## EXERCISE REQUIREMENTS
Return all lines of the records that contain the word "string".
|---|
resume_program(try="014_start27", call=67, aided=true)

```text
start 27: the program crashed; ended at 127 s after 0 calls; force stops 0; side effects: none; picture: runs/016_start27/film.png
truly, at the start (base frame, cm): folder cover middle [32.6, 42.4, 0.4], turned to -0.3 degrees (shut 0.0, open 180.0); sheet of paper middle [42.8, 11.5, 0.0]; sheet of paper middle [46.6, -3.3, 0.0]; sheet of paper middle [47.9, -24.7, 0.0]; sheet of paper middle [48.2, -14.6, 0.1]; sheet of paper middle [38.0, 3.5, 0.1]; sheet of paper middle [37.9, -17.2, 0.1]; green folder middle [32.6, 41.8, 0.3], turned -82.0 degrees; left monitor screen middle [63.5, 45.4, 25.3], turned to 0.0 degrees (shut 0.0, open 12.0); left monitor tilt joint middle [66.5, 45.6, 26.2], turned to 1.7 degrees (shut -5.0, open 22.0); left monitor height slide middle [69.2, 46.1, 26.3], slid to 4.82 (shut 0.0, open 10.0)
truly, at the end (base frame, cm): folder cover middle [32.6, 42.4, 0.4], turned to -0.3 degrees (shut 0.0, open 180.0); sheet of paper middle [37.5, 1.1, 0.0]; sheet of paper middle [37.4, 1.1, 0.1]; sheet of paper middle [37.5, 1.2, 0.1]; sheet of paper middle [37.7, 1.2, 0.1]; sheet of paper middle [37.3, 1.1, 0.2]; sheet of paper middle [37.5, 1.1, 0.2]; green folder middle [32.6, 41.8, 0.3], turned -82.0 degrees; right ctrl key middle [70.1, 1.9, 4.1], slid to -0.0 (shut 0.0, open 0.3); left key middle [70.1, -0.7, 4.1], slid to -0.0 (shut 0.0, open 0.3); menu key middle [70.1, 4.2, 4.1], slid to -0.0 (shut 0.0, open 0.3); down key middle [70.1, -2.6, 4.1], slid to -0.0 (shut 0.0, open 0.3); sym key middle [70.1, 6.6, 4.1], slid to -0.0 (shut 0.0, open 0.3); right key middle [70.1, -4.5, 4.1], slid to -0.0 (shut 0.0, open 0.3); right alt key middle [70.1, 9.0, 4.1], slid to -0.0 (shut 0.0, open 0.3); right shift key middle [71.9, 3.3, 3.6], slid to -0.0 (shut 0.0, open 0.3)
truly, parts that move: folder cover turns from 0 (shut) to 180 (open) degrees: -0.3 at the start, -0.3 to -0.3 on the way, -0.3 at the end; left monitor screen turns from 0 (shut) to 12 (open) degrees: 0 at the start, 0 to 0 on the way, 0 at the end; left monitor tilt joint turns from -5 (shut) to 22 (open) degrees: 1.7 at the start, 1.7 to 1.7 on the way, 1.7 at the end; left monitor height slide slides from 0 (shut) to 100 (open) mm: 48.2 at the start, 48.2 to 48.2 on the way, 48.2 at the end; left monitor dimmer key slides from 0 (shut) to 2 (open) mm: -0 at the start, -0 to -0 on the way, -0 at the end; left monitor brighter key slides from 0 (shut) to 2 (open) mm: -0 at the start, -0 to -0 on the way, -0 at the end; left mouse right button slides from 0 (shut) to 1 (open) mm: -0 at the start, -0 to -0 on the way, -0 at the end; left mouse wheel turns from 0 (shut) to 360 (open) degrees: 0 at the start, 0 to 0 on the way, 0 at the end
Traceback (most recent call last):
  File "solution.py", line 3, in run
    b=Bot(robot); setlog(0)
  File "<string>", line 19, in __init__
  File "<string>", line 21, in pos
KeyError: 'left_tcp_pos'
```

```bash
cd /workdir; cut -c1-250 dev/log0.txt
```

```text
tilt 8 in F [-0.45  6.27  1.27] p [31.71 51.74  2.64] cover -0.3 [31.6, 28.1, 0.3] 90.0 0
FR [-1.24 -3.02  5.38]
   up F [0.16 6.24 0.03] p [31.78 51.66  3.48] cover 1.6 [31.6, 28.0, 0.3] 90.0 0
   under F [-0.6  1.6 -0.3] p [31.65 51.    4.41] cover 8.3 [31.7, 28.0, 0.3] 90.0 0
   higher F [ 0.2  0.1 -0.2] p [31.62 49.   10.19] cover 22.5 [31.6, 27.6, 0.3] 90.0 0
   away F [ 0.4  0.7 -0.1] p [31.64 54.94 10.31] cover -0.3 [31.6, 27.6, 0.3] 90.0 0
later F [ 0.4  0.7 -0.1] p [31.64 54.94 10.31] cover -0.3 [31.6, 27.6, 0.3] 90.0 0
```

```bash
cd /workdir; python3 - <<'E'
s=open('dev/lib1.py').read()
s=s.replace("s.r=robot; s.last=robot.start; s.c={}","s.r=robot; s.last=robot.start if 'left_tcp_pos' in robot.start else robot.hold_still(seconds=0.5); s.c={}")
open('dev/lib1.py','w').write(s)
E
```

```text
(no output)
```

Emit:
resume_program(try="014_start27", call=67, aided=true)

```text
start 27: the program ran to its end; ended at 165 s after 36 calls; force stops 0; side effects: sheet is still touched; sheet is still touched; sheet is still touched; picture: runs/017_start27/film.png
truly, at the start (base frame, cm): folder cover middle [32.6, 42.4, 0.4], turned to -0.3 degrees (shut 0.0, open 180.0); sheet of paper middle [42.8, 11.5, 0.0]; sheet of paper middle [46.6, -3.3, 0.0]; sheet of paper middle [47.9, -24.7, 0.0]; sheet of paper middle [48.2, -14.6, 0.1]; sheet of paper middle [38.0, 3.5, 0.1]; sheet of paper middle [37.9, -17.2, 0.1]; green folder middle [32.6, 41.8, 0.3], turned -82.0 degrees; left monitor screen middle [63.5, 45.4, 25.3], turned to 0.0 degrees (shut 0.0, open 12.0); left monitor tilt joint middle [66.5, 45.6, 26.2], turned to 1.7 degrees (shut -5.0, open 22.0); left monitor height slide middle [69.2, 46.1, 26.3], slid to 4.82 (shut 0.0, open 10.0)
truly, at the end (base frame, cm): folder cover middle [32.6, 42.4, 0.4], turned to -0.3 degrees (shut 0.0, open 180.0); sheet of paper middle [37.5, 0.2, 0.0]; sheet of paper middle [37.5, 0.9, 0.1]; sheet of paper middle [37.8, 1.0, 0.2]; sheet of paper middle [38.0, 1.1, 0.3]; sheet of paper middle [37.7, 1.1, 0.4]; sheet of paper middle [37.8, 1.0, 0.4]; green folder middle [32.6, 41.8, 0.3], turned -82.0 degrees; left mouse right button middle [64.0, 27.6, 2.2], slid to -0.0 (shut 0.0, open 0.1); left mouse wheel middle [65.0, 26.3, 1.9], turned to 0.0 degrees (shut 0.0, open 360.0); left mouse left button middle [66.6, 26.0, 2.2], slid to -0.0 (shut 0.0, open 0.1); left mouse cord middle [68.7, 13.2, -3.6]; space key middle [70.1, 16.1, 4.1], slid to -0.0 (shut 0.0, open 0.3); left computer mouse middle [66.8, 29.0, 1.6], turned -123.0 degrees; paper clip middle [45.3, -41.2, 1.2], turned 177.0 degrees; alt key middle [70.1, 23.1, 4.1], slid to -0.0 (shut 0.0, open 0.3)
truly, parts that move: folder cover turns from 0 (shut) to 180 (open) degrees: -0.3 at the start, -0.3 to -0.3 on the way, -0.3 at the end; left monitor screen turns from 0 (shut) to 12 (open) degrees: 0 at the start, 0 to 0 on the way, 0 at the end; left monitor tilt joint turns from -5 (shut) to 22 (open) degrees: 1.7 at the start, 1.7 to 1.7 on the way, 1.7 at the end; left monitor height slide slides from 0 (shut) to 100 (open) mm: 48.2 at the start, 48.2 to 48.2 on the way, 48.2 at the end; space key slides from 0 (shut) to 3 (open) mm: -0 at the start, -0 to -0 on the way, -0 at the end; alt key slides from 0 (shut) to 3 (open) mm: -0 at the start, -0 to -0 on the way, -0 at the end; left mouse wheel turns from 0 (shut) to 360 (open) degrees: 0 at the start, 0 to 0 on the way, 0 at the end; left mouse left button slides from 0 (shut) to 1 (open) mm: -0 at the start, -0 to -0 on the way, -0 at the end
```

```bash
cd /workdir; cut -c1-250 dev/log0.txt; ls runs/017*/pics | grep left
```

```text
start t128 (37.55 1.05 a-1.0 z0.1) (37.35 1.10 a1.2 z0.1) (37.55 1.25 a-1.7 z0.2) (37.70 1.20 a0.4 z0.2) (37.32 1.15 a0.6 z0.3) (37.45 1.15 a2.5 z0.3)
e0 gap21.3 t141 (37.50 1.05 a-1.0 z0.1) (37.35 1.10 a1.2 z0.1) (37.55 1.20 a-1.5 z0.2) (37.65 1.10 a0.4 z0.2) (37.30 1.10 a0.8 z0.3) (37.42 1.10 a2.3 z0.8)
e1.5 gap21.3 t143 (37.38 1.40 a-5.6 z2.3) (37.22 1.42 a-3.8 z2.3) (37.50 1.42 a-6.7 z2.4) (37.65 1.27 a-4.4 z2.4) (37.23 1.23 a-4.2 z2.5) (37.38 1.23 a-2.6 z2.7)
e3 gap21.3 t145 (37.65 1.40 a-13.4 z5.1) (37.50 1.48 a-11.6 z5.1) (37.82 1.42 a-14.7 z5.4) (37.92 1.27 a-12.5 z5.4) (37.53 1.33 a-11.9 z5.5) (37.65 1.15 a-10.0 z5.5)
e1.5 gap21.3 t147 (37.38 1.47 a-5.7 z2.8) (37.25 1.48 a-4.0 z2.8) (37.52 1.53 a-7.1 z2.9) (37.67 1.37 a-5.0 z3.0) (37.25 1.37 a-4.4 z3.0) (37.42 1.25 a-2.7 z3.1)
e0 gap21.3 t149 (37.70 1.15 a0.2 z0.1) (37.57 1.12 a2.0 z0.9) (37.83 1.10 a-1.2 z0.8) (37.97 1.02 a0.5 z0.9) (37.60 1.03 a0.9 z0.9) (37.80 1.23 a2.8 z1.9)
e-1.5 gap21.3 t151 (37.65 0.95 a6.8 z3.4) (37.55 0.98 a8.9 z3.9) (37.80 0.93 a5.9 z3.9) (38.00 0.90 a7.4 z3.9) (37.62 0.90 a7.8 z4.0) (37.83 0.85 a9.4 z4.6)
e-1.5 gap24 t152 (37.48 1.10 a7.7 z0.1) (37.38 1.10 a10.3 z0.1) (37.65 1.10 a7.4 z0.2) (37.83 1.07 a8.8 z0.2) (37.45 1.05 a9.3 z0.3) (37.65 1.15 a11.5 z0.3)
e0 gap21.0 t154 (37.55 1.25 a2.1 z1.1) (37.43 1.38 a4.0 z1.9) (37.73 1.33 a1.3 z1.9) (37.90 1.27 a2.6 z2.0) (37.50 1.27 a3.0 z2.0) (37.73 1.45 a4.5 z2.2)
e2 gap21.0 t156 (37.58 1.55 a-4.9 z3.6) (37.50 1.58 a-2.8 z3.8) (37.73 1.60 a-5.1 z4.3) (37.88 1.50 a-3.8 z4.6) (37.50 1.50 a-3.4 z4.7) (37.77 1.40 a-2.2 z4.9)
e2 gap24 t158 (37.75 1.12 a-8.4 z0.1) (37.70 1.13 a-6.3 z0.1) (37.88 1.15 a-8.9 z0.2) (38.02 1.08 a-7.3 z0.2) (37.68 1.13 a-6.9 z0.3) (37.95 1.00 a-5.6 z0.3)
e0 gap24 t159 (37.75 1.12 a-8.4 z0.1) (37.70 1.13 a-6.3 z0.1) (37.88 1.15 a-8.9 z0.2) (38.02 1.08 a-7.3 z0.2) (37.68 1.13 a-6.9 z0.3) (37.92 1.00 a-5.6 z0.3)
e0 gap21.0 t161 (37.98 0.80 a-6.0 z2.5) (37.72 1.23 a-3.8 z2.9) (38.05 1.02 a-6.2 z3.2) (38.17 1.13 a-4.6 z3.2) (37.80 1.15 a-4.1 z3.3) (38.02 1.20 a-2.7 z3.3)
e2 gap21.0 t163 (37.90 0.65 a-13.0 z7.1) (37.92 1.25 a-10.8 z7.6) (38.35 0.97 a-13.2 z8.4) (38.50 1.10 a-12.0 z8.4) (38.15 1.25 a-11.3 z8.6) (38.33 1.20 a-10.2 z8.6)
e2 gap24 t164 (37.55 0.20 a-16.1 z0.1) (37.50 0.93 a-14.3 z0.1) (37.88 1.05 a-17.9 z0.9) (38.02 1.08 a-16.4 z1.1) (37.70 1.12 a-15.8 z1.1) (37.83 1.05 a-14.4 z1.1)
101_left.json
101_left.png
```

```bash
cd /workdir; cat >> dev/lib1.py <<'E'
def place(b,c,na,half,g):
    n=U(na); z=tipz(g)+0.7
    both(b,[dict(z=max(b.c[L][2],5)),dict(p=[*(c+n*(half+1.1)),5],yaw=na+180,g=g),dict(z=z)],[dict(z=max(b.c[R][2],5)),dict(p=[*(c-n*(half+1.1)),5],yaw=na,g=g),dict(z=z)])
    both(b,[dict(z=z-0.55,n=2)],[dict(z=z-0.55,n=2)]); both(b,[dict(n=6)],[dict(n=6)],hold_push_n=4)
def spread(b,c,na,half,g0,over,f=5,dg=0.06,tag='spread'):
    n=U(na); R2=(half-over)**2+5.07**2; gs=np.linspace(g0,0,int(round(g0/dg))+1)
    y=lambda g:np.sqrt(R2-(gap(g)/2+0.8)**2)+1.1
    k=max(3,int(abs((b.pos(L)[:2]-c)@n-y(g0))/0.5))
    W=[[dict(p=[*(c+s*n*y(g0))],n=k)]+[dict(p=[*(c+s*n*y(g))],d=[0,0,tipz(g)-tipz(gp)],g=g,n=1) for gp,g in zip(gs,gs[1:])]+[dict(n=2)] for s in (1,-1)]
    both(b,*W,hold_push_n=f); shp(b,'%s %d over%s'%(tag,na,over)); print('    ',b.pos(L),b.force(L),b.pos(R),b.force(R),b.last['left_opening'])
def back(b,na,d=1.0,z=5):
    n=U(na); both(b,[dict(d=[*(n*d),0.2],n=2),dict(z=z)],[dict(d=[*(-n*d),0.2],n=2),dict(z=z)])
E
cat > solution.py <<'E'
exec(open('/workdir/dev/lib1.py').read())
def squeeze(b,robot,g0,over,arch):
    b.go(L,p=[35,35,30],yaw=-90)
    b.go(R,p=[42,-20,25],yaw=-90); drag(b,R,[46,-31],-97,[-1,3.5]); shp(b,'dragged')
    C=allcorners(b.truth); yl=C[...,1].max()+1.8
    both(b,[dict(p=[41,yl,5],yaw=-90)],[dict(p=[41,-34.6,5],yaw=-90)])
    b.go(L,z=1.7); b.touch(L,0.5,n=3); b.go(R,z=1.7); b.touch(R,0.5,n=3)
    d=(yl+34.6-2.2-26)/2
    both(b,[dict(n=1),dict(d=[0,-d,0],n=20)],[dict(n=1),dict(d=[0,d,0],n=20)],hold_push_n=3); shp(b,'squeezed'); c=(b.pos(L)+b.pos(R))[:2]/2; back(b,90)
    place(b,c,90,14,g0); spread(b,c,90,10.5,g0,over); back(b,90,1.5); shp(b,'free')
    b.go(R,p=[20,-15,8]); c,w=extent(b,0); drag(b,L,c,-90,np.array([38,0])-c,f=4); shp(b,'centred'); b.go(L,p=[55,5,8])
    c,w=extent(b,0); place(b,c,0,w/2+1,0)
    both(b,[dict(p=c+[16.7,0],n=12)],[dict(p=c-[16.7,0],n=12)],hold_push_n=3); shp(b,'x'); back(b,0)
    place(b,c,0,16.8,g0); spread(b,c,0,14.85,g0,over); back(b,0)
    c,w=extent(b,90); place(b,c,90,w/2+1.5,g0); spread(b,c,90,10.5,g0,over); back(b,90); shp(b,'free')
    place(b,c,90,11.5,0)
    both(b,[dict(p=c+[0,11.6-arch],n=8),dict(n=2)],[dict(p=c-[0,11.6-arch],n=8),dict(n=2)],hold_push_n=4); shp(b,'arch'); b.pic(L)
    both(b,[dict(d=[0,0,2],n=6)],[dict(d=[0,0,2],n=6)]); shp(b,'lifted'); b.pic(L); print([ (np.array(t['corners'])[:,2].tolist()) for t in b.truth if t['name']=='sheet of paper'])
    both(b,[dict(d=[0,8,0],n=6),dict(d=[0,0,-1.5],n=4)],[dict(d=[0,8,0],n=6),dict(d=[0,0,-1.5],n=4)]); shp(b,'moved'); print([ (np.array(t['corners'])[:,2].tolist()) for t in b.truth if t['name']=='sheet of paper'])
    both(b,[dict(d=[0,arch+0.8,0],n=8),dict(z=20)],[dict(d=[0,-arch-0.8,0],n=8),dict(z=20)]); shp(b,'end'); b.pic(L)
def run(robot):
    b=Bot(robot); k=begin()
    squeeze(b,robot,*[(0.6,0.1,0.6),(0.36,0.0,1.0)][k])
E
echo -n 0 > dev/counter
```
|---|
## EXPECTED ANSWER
  File "<string>", line 19, in __init__
  File "<string>", line 21, in pos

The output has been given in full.